Человечность

…Та осень была так же, обыденно мною любима. Любима тихо, спокойно, без резких всплесков эмоций, от которых я давно уже отвыкла и научилась тихо радоваться каждому дню и мгновению. Даже обострение ненавистной астмы, которое преследовало меня каждый раз, когда немного назойливое лето плавно перетекало в сонную, чуть тоскливую осень, воспринималось мной как должное, и я терпеливо, с завидным постоянством, вдыхала спасительный будесонид, стараясь, даже от данного судорожного процесса, извлечь хоть какое-то эстетическое удовольствие. Я научилась извлекать удовольствие из ненавистных, но обязательных вещей. Я ненавижу гладить мужские сорочки, потому что тщательность никогда не слыла моей добродетелью.
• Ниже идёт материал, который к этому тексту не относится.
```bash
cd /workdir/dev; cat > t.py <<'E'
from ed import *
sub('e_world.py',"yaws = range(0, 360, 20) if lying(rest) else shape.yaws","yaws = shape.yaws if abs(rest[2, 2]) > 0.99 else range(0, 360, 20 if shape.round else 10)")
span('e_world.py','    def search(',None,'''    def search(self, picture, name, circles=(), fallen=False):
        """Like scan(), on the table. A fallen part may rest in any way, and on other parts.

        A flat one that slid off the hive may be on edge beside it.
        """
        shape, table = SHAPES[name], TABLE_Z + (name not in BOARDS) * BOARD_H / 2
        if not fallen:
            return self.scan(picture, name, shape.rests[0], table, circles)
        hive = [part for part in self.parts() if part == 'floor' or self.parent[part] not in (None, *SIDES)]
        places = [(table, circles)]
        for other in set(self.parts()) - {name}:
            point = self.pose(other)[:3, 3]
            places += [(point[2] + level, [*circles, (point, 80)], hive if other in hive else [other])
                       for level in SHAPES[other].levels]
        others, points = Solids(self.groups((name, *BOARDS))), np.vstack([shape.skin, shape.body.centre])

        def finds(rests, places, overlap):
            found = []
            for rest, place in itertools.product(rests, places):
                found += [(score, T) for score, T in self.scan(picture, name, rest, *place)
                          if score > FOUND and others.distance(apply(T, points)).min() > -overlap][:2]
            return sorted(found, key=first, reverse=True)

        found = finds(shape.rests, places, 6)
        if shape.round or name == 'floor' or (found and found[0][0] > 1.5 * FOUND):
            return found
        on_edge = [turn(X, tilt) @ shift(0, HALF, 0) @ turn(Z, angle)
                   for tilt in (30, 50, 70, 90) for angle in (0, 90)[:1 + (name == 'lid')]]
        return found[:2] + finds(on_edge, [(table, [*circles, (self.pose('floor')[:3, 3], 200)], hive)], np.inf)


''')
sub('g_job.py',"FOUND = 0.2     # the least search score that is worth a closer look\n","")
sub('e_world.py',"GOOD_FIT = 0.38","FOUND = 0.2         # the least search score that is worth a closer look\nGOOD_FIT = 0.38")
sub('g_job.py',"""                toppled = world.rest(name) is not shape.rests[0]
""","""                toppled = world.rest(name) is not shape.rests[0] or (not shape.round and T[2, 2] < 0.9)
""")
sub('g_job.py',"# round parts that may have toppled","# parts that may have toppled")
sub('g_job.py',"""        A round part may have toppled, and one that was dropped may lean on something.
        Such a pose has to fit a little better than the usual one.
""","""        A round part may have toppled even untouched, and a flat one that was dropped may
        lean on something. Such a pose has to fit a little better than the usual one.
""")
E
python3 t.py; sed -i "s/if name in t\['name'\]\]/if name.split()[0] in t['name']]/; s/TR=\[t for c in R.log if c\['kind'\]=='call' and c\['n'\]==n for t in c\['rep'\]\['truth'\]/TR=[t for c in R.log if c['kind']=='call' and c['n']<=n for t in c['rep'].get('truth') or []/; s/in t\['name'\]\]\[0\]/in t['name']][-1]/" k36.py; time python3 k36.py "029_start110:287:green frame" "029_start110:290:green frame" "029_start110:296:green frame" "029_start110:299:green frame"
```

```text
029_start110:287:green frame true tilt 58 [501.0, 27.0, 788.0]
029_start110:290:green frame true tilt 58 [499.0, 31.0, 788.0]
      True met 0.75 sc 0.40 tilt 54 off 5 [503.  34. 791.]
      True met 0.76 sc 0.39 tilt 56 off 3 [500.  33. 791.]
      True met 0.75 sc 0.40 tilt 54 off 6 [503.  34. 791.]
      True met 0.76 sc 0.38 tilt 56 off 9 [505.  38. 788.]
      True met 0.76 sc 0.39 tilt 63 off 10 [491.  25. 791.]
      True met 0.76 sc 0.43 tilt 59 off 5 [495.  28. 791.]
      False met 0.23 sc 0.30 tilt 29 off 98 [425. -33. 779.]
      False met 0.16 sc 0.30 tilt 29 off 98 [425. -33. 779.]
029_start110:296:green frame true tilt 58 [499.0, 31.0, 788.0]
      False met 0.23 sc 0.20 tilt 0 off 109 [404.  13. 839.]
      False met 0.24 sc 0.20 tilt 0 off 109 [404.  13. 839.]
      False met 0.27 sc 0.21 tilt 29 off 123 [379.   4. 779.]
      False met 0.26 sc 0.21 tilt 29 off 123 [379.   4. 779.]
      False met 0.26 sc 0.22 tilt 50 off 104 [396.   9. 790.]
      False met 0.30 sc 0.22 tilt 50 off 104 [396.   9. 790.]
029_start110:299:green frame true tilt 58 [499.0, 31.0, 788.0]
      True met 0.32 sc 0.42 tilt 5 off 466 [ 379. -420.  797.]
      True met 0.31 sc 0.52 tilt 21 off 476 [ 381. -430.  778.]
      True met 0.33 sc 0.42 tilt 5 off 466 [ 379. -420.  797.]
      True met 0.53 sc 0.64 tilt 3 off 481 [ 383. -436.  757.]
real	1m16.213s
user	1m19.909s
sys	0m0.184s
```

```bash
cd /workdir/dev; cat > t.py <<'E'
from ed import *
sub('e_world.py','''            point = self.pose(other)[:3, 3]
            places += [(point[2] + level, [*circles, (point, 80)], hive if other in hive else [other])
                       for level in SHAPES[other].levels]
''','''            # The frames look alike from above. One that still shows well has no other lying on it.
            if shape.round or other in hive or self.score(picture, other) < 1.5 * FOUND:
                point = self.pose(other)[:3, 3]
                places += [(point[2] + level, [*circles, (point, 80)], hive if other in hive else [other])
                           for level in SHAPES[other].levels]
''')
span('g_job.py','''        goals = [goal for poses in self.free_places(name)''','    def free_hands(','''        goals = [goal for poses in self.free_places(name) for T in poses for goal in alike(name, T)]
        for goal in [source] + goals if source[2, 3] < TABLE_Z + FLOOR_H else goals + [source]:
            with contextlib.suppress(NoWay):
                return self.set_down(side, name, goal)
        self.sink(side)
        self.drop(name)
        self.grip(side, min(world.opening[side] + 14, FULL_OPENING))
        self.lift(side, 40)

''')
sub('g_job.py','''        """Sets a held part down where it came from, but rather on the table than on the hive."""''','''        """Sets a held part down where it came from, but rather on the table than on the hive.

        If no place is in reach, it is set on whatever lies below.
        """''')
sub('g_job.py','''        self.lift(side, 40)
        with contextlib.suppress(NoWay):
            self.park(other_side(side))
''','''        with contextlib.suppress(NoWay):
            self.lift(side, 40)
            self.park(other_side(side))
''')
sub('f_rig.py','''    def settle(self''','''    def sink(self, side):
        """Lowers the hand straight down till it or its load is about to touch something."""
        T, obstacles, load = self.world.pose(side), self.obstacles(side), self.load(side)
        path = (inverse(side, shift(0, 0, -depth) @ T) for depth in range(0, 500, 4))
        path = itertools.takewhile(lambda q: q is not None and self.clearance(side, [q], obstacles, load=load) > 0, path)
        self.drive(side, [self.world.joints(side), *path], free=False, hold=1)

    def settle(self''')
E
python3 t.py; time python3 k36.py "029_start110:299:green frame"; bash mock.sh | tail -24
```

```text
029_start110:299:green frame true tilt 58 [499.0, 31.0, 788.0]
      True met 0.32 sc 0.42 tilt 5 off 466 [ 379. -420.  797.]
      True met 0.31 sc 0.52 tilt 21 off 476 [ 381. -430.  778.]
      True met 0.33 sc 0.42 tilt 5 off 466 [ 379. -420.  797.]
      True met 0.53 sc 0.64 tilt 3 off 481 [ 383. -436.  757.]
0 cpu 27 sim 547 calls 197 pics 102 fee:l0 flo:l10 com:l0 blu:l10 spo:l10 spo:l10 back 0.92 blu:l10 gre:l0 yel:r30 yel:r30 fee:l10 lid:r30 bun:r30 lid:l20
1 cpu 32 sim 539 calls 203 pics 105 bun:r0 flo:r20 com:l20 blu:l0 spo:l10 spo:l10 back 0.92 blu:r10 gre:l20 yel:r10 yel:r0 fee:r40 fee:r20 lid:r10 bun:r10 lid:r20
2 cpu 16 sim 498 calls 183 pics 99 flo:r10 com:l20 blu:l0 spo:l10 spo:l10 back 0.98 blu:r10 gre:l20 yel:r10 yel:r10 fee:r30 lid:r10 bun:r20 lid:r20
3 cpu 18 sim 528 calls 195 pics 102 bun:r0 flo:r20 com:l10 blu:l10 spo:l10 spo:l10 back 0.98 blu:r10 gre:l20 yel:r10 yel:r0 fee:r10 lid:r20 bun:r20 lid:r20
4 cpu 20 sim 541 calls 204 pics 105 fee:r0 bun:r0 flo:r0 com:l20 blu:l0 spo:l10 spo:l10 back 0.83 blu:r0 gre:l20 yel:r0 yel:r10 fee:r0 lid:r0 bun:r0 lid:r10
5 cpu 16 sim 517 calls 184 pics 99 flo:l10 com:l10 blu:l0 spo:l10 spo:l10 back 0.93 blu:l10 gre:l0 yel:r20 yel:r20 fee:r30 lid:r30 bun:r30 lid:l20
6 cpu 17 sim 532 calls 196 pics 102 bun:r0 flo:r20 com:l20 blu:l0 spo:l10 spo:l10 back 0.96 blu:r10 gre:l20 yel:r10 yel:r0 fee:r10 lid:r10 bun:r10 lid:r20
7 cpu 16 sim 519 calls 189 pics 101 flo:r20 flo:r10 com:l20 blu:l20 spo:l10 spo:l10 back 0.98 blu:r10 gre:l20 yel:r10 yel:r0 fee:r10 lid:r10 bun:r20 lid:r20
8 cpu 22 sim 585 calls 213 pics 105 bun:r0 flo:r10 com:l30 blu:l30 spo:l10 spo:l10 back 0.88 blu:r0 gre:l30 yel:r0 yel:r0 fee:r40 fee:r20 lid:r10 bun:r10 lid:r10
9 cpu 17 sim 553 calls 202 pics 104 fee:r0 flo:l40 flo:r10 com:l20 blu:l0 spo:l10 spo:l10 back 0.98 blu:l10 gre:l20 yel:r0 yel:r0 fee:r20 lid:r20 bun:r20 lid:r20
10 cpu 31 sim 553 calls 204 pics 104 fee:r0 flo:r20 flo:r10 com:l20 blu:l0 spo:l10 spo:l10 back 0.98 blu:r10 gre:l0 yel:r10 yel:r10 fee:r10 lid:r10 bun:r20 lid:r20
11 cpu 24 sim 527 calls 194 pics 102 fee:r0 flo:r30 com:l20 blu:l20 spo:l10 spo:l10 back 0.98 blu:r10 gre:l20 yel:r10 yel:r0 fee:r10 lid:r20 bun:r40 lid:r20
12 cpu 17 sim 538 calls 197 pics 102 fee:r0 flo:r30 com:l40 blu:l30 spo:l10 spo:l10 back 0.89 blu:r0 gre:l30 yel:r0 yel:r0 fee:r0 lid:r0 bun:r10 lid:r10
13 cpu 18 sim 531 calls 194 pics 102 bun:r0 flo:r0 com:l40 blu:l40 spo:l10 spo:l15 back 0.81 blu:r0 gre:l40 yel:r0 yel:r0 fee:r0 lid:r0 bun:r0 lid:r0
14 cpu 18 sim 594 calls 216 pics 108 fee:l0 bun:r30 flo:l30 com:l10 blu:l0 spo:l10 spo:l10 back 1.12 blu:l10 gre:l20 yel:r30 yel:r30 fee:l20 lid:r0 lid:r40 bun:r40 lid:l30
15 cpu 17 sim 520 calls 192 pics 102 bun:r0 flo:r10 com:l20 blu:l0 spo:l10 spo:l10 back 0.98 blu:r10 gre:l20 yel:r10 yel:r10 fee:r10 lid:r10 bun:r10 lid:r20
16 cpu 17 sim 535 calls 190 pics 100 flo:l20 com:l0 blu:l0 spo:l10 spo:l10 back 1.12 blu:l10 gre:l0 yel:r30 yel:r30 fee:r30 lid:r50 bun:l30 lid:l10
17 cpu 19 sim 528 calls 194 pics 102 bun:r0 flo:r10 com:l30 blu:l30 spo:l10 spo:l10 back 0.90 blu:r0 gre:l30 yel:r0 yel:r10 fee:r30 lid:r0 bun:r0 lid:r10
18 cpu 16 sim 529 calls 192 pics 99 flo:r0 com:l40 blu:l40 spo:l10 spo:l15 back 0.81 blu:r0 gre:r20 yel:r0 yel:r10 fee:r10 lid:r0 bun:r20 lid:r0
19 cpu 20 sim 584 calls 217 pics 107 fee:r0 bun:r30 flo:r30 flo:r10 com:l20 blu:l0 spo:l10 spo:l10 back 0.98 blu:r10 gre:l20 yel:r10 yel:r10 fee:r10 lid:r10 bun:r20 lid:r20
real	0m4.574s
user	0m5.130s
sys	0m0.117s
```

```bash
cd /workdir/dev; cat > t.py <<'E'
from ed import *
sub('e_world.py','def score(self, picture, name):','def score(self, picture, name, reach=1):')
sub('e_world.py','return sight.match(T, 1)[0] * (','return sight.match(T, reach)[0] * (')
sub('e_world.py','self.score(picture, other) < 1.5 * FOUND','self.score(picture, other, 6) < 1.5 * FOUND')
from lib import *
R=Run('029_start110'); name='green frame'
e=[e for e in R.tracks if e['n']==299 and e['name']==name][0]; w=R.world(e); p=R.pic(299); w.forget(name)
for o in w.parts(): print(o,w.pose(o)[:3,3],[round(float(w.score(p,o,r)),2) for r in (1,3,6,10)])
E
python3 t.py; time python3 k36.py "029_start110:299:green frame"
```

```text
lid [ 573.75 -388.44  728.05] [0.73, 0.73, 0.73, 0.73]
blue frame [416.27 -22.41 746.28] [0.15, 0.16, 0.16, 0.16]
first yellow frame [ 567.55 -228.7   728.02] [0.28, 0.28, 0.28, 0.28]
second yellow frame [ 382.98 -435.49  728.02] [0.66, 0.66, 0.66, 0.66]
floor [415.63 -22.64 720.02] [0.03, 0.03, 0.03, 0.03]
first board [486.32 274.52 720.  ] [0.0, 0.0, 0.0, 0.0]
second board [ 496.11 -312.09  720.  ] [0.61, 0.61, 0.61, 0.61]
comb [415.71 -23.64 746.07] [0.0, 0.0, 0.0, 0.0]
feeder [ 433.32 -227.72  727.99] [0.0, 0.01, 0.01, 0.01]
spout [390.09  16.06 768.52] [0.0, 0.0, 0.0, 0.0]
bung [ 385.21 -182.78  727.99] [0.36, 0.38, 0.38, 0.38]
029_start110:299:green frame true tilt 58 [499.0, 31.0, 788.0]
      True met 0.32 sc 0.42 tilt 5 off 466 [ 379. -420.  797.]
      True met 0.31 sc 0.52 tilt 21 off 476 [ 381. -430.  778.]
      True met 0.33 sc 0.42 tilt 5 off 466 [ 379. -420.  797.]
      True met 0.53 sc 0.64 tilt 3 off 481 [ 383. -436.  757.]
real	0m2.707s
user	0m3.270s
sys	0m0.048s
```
Но, думая о том, как мой муж будет касаться загорелой шеей тонкого, немного хрусткого воротничка наглаженной сорочки, я улыбалась и мои брови неизменно взлетали вверх…Жест, которым я когда-то его покорила, моего мужа…Он говорил, что ни одна девушка не умеет так искренне восхищаться и удивляться, меняясь при этом лицом на столько, что порой кажется, что это вовсе и не я, а совсем другая, незнакомая женщина…
Чем я занимаю свою осень? Я не работаю. Сегодня мои занятия домом модно называть словом «домохозяйка», хотя хозяйка из меня никудышная, я не могу вытирать пыль, подметать или мыть полы – проклятая, хотя и воспринимаемая как должное, астма прочно держит меня в своих худых, тонких руках, и все, чем я могу причислиться к армии неработающих, но занимающихся хозяйством женщинам, это кулинария. Готовлю я простые, обычные блюда. Но с каким-то врожденным чувством изысканности, как говорит Андрей, мой муж, на самом же деле я просто люблю красиво сервировать стол, люблю тяжелые, бархатные скатерти и свечи в чугунных подсвечниках… Люблю красиво одеваться к тому времени, как муж вернется с работы, люблю вдевать длинные, сверкающие серьги, фамильные, доставшиеся мне не то от бабушки, не то от ее сестры, люблю осторожно но точно рассекать нежное мясо серебряным ножом и смаковать итальянское, солнечное вино из хрустального бокала на длинной ножке…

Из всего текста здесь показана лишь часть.